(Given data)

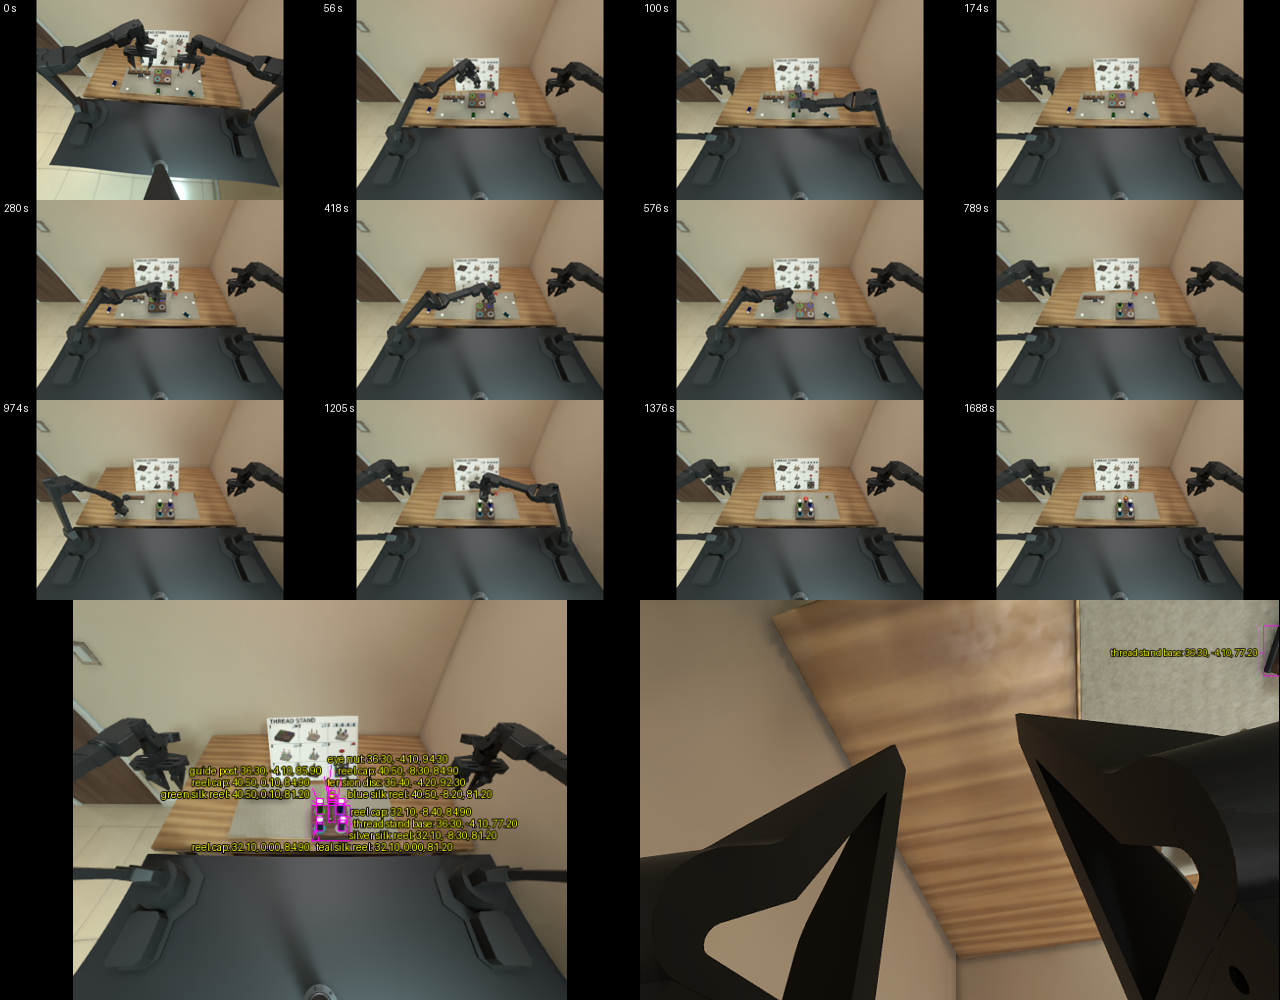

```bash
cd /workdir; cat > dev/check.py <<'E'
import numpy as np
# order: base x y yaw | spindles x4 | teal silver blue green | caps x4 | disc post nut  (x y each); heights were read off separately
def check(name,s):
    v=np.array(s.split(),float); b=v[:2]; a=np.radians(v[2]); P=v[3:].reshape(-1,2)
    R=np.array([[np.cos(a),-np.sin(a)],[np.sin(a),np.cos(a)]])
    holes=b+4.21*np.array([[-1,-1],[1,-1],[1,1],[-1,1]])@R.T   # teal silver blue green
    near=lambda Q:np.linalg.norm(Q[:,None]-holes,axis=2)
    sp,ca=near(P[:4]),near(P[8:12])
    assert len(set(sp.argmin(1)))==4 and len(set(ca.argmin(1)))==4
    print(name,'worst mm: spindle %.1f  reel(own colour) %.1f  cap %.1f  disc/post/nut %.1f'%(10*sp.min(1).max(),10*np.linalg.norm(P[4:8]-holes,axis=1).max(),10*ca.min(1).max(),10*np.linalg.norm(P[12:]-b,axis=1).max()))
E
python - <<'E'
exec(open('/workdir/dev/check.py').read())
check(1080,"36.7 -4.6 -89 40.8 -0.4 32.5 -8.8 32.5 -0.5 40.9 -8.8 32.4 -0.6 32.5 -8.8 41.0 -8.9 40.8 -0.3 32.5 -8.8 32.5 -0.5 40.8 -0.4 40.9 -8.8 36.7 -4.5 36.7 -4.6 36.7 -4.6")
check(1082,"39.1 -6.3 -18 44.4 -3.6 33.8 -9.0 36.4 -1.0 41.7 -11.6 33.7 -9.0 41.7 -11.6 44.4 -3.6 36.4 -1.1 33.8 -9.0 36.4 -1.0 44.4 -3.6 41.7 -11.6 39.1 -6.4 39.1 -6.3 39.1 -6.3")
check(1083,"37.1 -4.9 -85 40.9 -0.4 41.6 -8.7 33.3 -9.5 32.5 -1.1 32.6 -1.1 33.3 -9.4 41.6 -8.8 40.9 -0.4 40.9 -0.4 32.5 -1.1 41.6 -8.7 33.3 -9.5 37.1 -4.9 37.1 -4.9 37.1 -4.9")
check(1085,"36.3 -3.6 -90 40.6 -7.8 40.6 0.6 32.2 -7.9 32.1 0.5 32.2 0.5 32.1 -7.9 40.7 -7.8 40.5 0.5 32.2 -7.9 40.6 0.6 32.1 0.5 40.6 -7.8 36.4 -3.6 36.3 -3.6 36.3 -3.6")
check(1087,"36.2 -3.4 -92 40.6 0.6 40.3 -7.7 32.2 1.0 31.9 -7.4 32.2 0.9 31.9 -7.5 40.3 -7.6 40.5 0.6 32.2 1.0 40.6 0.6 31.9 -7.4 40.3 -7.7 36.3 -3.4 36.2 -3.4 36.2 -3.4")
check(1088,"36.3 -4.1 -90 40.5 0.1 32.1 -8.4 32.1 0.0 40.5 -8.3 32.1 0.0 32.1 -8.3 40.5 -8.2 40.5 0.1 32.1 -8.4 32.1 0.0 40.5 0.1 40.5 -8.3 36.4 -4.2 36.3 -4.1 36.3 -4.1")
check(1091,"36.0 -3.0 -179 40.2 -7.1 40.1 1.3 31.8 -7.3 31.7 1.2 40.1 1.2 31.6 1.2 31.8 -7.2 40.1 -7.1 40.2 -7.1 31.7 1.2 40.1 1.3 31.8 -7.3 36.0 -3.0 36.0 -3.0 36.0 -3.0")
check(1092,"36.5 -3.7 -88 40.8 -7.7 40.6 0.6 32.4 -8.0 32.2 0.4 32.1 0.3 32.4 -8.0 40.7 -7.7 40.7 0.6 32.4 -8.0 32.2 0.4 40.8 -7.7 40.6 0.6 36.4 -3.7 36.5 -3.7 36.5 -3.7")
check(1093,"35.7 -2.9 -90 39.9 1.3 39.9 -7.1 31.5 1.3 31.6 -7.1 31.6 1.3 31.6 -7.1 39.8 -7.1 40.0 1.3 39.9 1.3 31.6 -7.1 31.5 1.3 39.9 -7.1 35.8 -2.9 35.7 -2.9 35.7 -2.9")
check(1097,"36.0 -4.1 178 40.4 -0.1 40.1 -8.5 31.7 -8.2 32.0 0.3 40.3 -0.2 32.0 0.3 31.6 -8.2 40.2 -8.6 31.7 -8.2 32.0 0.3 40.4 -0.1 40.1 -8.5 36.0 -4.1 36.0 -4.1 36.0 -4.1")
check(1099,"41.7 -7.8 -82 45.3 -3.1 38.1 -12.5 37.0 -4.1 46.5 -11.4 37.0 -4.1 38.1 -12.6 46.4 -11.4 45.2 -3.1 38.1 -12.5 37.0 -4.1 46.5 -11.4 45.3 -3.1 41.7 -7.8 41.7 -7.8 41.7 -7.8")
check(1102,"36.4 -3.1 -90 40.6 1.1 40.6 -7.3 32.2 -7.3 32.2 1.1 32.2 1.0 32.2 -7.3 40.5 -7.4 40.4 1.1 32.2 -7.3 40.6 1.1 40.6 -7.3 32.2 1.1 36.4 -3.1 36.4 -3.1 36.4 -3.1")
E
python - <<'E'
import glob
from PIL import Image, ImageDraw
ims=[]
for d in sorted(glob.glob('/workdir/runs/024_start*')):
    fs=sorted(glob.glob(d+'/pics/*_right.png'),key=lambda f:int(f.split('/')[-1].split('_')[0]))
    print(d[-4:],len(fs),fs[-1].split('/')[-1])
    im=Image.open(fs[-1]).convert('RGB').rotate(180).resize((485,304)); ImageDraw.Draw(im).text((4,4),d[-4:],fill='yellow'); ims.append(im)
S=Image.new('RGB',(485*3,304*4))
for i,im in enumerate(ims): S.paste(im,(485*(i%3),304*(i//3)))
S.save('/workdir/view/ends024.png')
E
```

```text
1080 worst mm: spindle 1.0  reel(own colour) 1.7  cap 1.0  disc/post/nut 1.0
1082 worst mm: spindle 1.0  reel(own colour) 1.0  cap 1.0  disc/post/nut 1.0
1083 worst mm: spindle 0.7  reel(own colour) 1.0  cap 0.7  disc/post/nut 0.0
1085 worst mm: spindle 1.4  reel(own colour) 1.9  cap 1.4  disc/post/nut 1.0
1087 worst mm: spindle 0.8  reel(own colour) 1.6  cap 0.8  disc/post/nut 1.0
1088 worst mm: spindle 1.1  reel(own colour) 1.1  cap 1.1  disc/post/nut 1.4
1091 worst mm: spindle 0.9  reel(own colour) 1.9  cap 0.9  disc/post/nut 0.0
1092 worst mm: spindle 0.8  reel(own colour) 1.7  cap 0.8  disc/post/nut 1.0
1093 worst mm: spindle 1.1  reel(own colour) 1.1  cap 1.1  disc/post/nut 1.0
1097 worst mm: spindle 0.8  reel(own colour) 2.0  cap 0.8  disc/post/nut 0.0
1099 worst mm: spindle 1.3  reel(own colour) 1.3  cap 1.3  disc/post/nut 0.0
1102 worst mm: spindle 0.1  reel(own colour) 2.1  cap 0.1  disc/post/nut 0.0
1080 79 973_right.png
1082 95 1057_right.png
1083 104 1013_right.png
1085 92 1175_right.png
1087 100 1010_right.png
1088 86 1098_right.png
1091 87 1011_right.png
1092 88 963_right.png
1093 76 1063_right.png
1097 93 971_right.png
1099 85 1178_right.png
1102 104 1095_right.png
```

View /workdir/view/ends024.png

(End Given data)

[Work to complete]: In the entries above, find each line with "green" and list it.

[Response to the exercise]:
# order: base x y yaw | spindles x4 | teal silver blue green | caps x4 | disc post nut  (x y each); heights were read off separately
    holes=b+4.21*np.array([[-1,-1],[1,-1],[1,1],[-1,1]])@R.T   # teal silver blue green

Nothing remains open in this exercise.